The two male participants were livid with anger. Ashish Nandy was bluntly condemnatory of the attack . So incensed was he that he went so far as to say that freedom of expression is an absolute right guaranteed by the Indian Constitution(not true!) Now this is not quite accurate as he an eminent sociologist, of all people. should know. John Stuart Mill that advocate of individual freedoms in his  work On Liberty had clearly stated that the freedom of expression is not an ABSOLUTE right. For instance one’s freedom of expression cannot be endorsed if one gets up in the middle of a crowded theatre and shouts ‘Fire!’ for no good reason, except to prove his/her freedom of expression. So also one’s freedom of movement ends when one’s fist encounters another man’s jaw and so on. Clearly the patron saint of libertarianism did set some limits.

The point here is that while the attackers of Bhushan had no right to physically attack the lawyer, neither did he have an ABSOLUTE right to express his views on Kashmir at a difficult and trying moment for the nation. Yes, he has the right to express his views, but is that an ABSOLUTE right ? Perhaps the anchor’s repeated identification of absolute freedoms and liberalism was a misguided position to take.
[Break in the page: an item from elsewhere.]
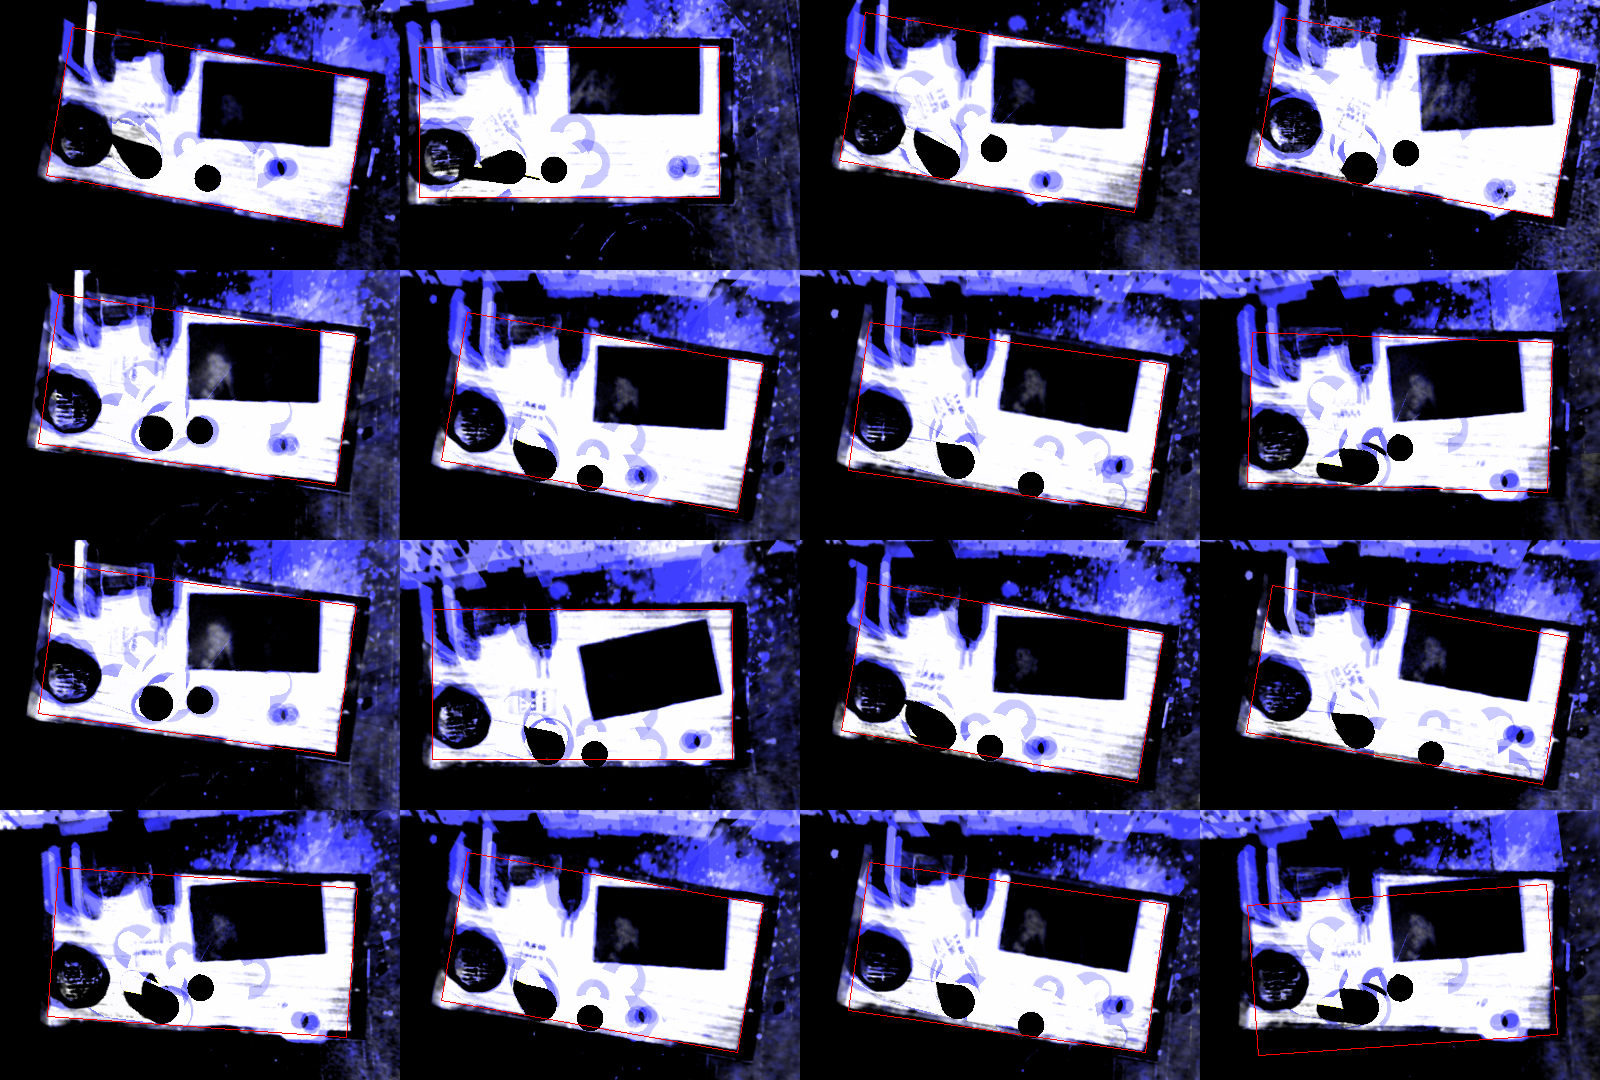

IT MAKES LIBERALISM SEEM INTOLERANT, worse, meaningless.

Professor Nandy’s further comment that the thugs were from narrow middle class families  would indicate that liberalism can sometimes be based on class snobbery. Upper class civil society would NEVER do such things now, would they ? In reply to Nandy’s statement one can point out the indifference of the self same upper class civil society that kept silent on the violence perpetrated by members of their class, as for instance in the horrific attack on the middle aged woman Rajbala at the Ramlila grounds on June 4 , 2011, an attack which left her with broken spine and paralysed limbs, in agony, until she passed away three months later. While Swami Ramdev does have upper class devotees, the crowd that gathered at the Ramlila grounds that day were mainly from the less privileged sections of Hindu society.

It would therefore seem that the rise of physical violence by fringe groups is linked to the general malaise of liberal society, both in its indifference to the social and economic well being of less privileged members of society and as well increasingly to the indifference of the Beautiful People towards the slow, insidious (and sometimes quick) attack on the majority population’s beliefs and religious practices.

(The writer is a Political Philosopher who taught at a Canadian university).